Chinas Außenminister Wang Yi besucht Somalia, Tansania und Lesotho. Die Reise findet zu einem Zeitpunkt statt, an dem China, die zweitgrößte Volkswirtschaft der Welt, daran arbeitet, seine politischen und wirtschaftlichen Interessen zu wahren, während die Konkurrenz durch die Vereinigten Staaten und Europa um Einfluss in Afrika zunimmt. Seine Reiseroute umfasst Regionen, die für Chinas globale Handelsrouten, den Zugang zu natürlichen Ressourcen und die diplomatische Positionierung von entscheidender Bedeutung sind. Ostafrika, insbesondere das Horn von Afrika, liegt zwischen dem Golf von Aden und dem Roten Meer, einem wichtigen Seeweg für chinesische Exporte, die über den Suezkanal nach Europa transportiert werden. Tansania spielt eine zentrale Rolle in Chinas Strategie, sich den Zugang zu den Kupferressourcen Afrikas zu sichern. Chinesische Unternehmen sanieren derzeit die Tazara-Eisenbahn, eine wichtige Verkehrsverbindung zwischen Tansania und dem Kupfergürtel Sambias.

Benjamin Dusa, Schwedens Minister für Hilfe und Außenhandel, sagt: „Wir befinden uns an einem entscheidenden Punkt in der Geschichte Europas. Die Ukraine steht sowohl am Verhandlungstisch als auch an der Front unter Druck. Um die Unterstützung für die Ukraine zu verstärken, müssen wir schwierige Prioritäten setzen.
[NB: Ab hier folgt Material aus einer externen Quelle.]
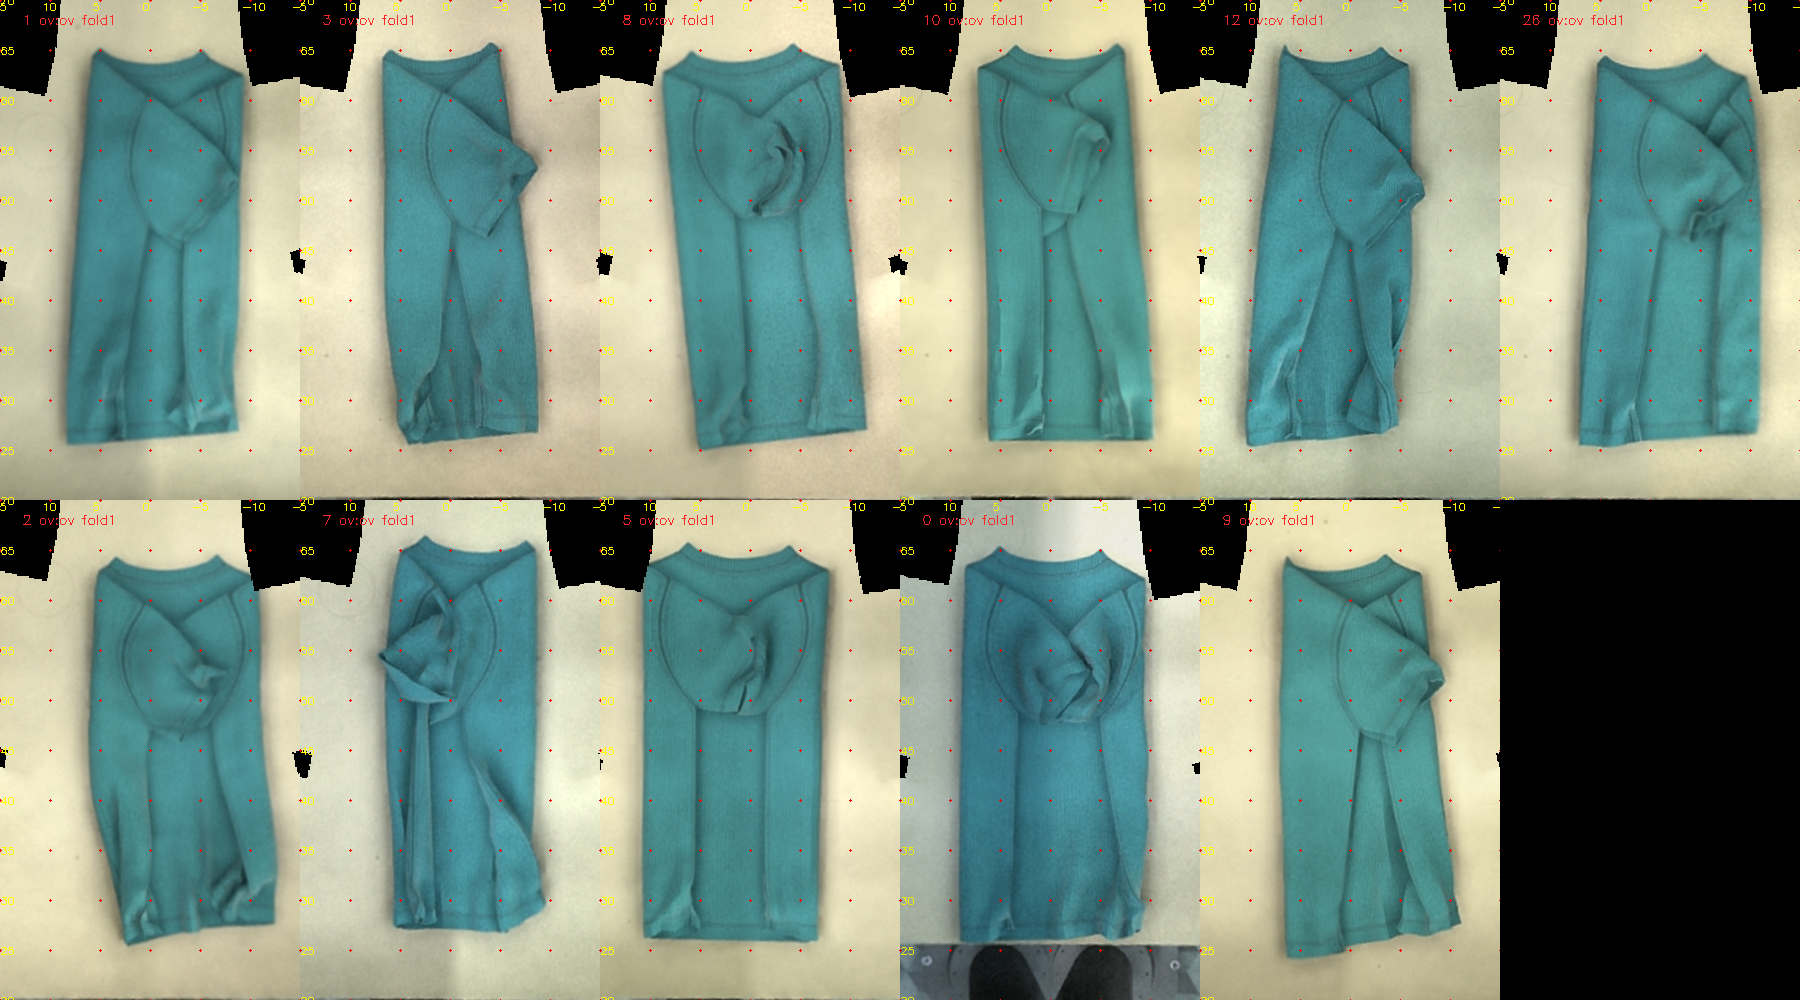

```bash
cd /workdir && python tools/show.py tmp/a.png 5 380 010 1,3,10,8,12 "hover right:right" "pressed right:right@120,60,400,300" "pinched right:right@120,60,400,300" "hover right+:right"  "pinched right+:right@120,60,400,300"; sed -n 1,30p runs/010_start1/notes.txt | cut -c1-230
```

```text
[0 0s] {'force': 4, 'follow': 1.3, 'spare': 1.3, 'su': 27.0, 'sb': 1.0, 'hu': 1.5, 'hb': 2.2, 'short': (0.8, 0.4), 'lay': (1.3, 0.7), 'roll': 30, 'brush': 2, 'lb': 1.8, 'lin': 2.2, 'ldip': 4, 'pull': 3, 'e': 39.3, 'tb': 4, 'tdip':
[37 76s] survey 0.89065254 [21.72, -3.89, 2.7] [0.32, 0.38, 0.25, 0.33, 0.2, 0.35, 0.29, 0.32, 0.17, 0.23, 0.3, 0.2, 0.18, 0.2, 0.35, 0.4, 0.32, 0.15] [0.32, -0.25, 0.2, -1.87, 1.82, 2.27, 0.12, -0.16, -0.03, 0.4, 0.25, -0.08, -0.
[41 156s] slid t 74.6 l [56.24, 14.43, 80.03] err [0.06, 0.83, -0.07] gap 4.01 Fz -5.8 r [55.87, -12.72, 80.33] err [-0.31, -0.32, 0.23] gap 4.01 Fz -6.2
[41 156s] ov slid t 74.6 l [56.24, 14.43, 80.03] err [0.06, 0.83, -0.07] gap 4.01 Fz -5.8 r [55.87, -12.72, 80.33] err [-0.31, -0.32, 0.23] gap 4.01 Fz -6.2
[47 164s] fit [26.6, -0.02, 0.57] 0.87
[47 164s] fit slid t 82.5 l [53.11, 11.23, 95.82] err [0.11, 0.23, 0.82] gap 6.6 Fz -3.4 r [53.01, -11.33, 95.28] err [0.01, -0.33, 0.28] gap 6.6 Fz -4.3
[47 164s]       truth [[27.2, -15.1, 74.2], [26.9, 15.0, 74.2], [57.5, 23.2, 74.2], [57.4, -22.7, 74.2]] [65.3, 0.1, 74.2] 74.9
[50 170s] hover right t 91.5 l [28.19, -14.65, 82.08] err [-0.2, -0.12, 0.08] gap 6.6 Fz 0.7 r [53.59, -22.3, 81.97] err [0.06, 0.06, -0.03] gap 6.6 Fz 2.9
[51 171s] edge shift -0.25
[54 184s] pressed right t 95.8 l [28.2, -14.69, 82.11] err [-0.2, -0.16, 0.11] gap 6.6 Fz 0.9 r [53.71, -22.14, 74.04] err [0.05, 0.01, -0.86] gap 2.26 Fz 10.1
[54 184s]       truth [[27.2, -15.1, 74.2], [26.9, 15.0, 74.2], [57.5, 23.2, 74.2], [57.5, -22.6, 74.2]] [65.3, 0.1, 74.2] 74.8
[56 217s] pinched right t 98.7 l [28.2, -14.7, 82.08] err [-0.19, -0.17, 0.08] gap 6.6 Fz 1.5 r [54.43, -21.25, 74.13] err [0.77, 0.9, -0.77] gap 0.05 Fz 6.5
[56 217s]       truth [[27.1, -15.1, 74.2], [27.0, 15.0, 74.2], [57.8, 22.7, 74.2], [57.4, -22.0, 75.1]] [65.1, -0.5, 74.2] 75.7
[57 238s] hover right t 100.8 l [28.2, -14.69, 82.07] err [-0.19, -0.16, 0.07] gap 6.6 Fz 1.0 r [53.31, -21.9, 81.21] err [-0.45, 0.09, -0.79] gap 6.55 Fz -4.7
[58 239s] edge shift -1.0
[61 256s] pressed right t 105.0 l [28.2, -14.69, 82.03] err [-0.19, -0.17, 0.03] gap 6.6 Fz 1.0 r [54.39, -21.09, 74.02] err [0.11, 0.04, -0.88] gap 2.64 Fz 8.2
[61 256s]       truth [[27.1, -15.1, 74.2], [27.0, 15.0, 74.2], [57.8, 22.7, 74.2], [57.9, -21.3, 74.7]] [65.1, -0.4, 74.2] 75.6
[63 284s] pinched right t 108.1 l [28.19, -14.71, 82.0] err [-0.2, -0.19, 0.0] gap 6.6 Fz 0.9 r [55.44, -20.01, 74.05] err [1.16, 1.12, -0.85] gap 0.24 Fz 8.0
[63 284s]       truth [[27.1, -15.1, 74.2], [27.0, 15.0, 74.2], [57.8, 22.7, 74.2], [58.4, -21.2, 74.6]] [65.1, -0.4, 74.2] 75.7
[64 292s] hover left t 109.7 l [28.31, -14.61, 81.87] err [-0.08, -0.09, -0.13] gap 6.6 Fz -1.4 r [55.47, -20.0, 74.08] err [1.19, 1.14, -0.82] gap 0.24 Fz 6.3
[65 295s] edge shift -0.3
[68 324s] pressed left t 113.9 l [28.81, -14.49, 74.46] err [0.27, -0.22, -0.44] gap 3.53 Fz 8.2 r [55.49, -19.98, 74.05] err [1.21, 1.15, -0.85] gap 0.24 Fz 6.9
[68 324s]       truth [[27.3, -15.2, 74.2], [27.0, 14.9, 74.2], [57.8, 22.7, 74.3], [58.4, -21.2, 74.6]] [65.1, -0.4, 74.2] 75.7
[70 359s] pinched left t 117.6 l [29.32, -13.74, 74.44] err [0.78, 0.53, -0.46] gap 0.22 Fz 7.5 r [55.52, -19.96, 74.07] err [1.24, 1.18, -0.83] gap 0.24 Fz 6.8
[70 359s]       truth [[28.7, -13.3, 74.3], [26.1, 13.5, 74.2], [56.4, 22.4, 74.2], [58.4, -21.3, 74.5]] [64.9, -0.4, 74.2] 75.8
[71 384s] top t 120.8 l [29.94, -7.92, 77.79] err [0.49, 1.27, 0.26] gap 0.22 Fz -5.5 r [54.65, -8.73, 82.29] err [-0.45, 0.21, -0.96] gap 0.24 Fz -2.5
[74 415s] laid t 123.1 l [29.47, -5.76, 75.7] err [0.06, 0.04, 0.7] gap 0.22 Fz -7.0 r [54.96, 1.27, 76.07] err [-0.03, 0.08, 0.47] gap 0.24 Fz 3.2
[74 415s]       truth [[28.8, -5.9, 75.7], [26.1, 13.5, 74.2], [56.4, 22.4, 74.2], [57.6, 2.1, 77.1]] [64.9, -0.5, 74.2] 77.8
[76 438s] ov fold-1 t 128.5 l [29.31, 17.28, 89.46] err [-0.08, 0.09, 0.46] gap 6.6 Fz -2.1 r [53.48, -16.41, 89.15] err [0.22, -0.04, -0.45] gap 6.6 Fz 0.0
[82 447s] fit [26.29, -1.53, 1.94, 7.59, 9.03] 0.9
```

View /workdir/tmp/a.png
Deshalb stellt Schweden schrittweise die Entwicklungshilfe für Simbabwe, Tansania, Mosambik, Liberia und Bolivien ein“. Die Botschaften in Bolivien, Liberia und Simbabwe werden geschlossen. Die diplomatischen Beziehungen zu diesen Ländern bleiben jedoch wichtig und werden beispielsweise durch die Akkreditierung eines anderen Landes in der Region aufrechterhalten. Seit dem Amtsantritt der rechtskonservativen Regierung im Jahr 2022 wurde die Hilfe für mehr als zehn Länder gekürzt, darunter Burkina Faso und Mali. Das skandinavische Land ist einer der größten Geber von Entwicklungs- und humanitärer Hilfe mit einem Budget von 56 Milliarden Kronen pro Jahr in den vergangenen drei Jahren. 

Mindestens sieben Menschen sind ums Leben gekommen und viele weitere werden vermisst, nachdem ein Boot mit etwa 200 Migranten, die nach Europa gelangen wollten, vor der Küste Gambias gekentert ist. Die gefährliche Überfahrt über den Atlantik wird für afrikanische Migranten, die nach Europa gelangen wollen, immer häufiger zur Route ihrer Wahl. Im Jahr 2024 erreichten fast 47.000 Menschen die Kanarischen Inseln, und die spanische Nichtregierungsorganisation Caminando Fronteras schätzt, dass mehr als 9.000 Migranten dabei ums Leben gekommen sind.